One of the things I have never done on here is talk about
work, it’s pretty much just Florence, and how kick ass it is to be on the side
of Science! However I have recently been
involved with a project that has genuinely taught me a few things, and I do like
to share. I’m a network engineer by
trade, but this is not going to be an article about IP sub-netting, there are
plenty of people writing articles that no one reads on that subject; I’m
talking about our online identities.
This project has taught me about ID theft, fraud, and how criminal
hackers make their money.
The project I have been involved with is www.hasmyidentitybeenstolen.com,
a database of stolen identities that are currently been sold online. We have, without giving too much away,
developed a method of finding, and capturing this information from criminal
websites on the dark web.
When people see dark web, they sometimes become rather
worried, or suspicious, thinking it is some sinister corner of the online
world, overflowing with hackers and terrorists, and that everything which
emerges from it, our site included, must be a threat. In truth, dark web simply means not on
Google, and constitutes about 70 – 90% of all webpages, most of which are benign,
or plain old junk, but some pose a risk to ordinary web users.
There is a massive industry selling personal details, on
secret websites. Cheap bulk lists of
email addresses get passed on to individuals who add more information before
selling them on. Some of this data is
the result of very sophisticated hacks, much of it just leaks out of our day to
day lives. That it is of value to
someone never occurred to me before.
The bones of your identity are your name, a date of birth
is great, your address, and your email.
From this point you can start to build more information, and gain more
access to a person’s online activity. These
basic blocks of personal details are available for pennies. We have hundreds of millions of them in our
database, go and look, you might be there, and it’s free to use during this
launch period.
Florence will never use her mother’s maiden name for an
online signup; I will teach her not to.
Here is a scenario, and it involves no technical hacks at all. She is a young adult, and someone gets her
details. The electoral role, which is
free to access, will give you her date of birth and who else lives at the same
address, which would be me. My date of
birth is three decades before her, but same family name, so I’m a parent. Search for me, and you’ll find other
addresses I’ve lived at. Eventually you
find a woman, similar age to me, but with two different surnames. Oh look.
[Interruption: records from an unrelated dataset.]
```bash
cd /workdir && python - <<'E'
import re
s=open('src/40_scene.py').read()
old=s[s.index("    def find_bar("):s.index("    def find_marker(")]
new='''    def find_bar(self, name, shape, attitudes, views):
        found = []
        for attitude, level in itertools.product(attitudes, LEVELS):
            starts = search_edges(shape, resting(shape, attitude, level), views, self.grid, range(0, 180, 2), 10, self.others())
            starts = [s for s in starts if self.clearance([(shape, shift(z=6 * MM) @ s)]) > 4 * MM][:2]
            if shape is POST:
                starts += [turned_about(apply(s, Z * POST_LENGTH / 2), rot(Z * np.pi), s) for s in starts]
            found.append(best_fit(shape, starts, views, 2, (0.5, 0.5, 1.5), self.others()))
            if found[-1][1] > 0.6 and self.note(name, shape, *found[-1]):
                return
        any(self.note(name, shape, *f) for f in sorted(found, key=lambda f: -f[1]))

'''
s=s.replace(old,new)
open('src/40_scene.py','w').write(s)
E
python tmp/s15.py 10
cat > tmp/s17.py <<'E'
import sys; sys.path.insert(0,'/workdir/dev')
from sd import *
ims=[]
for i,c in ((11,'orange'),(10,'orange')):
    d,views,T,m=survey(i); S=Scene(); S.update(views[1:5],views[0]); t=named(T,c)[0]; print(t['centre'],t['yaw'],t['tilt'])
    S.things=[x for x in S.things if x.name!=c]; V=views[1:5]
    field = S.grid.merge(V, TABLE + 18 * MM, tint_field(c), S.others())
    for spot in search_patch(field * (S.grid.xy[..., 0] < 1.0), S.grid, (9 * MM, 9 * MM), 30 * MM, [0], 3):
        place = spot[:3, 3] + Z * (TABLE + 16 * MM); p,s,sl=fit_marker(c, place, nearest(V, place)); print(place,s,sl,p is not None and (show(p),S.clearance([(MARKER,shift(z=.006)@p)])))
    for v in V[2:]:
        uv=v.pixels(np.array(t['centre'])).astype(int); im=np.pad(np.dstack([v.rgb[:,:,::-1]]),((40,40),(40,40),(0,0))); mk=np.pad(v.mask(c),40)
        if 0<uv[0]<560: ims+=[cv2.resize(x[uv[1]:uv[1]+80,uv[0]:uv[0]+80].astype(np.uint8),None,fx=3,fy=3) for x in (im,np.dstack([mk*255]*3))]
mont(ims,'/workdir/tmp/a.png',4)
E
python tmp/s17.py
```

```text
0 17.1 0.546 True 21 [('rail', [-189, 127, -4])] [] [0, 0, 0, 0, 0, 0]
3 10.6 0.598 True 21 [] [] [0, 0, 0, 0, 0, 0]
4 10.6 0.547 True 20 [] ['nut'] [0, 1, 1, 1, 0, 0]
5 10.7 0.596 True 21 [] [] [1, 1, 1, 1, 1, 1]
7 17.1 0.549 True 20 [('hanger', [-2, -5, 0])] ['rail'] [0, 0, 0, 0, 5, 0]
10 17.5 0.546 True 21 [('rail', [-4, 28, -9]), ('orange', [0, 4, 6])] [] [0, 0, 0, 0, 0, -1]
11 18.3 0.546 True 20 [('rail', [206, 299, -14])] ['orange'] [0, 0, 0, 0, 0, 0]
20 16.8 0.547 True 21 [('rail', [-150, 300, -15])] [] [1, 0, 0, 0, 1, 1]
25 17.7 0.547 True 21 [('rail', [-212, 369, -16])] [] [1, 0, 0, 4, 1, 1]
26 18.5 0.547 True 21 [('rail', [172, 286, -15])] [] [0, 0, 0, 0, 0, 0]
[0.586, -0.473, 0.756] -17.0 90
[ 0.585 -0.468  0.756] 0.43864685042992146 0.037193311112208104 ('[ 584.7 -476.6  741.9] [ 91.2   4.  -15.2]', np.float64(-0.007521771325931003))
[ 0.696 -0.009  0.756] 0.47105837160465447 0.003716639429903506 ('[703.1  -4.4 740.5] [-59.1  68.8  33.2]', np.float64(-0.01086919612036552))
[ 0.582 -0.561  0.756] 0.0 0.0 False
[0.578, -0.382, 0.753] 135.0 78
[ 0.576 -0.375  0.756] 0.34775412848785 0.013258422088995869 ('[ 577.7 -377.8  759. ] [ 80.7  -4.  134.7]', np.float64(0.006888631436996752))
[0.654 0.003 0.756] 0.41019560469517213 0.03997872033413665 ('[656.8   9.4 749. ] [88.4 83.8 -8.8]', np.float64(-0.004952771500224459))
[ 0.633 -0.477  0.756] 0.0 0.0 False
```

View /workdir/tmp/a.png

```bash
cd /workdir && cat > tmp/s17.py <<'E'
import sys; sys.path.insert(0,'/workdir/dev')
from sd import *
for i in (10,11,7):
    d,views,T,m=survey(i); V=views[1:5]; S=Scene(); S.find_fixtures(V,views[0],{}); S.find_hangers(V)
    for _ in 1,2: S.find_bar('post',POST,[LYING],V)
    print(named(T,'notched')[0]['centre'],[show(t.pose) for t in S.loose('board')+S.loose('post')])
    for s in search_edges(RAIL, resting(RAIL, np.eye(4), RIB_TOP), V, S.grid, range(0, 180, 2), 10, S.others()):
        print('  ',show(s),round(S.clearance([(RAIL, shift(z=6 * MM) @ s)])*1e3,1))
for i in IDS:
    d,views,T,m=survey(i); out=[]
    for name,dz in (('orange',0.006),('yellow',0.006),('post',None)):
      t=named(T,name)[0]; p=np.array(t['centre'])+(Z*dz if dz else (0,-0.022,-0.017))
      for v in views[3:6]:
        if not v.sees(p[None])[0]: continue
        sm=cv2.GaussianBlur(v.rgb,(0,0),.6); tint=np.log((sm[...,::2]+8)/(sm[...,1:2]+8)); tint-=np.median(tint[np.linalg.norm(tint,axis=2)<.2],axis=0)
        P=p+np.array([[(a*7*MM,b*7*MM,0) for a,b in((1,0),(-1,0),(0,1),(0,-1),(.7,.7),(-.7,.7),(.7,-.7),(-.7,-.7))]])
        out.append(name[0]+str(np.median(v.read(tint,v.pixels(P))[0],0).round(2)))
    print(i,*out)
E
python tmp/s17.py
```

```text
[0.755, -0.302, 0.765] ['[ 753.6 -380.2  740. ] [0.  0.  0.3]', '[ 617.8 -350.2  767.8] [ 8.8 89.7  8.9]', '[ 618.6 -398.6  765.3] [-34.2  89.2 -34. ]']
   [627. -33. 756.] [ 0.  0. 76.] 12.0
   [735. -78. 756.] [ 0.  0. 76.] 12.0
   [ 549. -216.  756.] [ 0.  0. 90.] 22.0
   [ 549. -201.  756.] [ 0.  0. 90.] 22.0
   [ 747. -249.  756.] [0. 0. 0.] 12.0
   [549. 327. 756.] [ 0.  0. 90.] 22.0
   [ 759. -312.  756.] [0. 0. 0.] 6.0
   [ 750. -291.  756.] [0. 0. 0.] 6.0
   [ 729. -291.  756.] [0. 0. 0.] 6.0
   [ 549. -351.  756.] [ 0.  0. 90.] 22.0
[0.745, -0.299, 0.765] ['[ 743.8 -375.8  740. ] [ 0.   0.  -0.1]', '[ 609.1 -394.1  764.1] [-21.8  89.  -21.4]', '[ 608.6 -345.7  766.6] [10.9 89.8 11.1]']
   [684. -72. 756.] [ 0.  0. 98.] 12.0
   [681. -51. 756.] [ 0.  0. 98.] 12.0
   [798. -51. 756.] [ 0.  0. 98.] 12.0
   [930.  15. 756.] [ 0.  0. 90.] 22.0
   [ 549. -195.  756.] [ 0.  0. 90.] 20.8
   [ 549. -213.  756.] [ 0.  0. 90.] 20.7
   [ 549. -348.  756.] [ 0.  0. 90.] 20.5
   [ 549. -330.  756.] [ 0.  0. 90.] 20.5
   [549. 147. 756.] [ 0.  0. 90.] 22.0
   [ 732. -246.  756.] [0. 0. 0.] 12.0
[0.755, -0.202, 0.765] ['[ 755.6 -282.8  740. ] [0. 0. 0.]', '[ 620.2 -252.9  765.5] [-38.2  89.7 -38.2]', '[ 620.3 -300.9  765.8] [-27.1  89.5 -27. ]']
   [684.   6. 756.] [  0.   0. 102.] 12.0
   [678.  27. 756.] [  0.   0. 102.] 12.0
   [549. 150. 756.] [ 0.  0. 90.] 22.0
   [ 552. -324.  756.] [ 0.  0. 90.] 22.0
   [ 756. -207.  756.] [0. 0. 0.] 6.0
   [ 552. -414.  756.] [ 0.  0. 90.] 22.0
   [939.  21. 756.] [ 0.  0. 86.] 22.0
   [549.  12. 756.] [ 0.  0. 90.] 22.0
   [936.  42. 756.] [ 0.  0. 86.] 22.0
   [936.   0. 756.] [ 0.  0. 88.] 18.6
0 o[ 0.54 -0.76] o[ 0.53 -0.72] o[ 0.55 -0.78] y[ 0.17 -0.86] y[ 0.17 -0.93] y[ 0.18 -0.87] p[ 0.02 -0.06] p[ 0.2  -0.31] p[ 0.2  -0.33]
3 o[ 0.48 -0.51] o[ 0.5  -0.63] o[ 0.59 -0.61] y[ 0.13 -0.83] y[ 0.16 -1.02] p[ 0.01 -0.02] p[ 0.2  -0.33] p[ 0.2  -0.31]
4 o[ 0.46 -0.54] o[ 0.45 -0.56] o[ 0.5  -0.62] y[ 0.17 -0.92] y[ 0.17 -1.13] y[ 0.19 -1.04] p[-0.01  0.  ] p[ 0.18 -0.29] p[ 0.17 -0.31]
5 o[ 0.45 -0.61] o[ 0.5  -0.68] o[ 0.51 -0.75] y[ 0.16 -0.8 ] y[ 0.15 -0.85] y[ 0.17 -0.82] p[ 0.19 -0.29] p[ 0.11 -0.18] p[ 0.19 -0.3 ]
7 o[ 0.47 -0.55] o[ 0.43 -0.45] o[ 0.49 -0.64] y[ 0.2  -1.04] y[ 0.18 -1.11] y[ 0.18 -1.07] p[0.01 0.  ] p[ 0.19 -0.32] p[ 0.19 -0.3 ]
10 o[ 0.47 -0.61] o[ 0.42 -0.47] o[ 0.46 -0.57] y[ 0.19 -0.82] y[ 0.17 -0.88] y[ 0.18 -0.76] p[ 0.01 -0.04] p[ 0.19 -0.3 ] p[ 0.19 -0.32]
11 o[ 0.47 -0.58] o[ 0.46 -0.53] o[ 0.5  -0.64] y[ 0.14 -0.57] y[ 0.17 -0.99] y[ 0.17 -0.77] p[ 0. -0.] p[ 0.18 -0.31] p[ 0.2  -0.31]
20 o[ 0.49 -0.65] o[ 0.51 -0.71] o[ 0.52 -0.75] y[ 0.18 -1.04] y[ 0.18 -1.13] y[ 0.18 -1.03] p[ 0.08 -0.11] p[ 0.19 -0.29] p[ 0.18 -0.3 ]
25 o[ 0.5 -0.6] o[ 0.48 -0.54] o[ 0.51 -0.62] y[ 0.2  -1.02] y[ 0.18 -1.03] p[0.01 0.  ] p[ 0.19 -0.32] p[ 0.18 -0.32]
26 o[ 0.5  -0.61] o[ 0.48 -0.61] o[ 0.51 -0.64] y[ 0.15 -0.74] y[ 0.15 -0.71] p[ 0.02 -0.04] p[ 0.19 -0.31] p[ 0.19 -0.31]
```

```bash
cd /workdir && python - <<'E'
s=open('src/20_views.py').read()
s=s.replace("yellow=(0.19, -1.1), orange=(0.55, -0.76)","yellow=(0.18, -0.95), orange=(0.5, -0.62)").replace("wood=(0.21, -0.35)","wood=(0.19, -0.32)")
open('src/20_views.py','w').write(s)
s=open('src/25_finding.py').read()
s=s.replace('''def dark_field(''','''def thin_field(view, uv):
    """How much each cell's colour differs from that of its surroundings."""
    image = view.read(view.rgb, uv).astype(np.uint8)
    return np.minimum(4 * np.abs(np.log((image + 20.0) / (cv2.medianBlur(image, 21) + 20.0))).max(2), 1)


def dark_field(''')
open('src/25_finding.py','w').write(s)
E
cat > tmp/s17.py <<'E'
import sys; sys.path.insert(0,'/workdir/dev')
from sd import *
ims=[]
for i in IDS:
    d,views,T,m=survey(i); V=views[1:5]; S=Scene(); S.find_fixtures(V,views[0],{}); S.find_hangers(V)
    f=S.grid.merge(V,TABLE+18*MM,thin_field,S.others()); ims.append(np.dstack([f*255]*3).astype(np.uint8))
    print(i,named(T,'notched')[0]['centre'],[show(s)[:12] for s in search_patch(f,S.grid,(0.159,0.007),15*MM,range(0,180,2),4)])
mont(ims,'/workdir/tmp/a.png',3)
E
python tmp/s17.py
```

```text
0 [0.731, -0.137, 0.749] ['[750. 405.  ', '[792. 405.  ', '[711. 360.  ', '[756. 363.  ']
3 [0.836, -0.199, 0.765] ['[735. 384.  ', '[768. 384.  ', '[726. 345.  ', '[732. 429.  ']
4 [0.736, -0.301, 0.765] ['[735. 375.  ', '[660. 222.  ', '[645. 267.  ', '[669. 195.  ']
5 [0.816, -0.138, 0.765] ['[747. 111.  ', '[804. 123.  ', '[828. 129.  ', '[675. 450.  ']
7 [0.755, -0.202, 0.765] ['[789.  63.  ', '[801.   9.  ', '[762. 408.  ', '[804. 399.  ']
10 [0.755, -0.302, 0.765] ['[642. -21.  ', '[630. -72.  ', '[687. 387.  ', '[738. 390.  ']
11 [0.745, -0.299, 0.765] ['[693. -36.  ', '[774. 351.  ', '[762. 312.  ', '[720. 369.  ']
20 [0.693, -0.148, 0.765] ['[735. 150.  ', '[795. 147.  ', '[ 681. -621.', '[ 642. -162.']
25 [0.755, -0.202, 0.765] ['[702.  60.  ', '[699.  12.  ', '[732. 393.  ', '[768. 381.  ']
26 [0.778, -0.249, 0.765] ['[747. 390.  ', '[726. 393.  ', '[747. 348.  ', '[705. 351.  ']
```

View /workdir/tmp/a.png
Mother’s maiden name; that was easy.
The more information you have, the easier it is to craft
a phishing attack, or a social engineering attack and gain more information. If I have your date or birth and mother’s
maiden name how many security questions can I correctly answer? The email password is what you need. Once you have that the gates really
open. In a person’s emails you can see
who they bank with, what credit cards they have, where they shop online.
Have you ever had an email telling you to click here to
reset your password, maybe from Amazon, or eBay? You didn't ask to reset your password, so you
know it’s fake and ignore it. Maybe you were
not the intended recipient?
We have records where the criminal is claiming to have
Amazon passwords; there was an increase in eBay accounts for sale before news
of a wide spread hack came out in May.
The more information your profile has, the more valuable
it becomes. There are millions of
profiles that include credit card, bank card, or bank account numbers.
Think how many times you have filled in your address on a
random form, or a website, without really knowing where it’s going? How many websites use your email as the
username, and do you use the same password on more than one? If someone gained control of your Facebook
account, even temporarily, how much could they learn about you?
It’s worth thinking about, but please don’t panic.
Reducing the risk is just a matter of been sensible; behave
online like you would in the physical world.
Use a different password on each website, a practice I have been doing
since I started online, and yes, it is annoying sometimes, but never that
annoying. Change passwords periodically,
which does make the previous policy more annoying, but there are tools to help
you manage and store all of these passwords.
And be vigilant; don’t click on links people send you,
don’t agree downloads you didn’t deliberately start. A lot of basic attacks are incredibly badly crafted,
and written, and clearly don’t make sense given even a few moments
consideration. Laugh at the grammar,
then bin them.
And, since it doesn’t cost anything, have a look at our
site. It only needs an email address to
search against, it will tell you if that address is part of a profile for sale,
and how many fields the profile contains.
Hopefully some of you will find the ideas behind the
project as interesting as I did.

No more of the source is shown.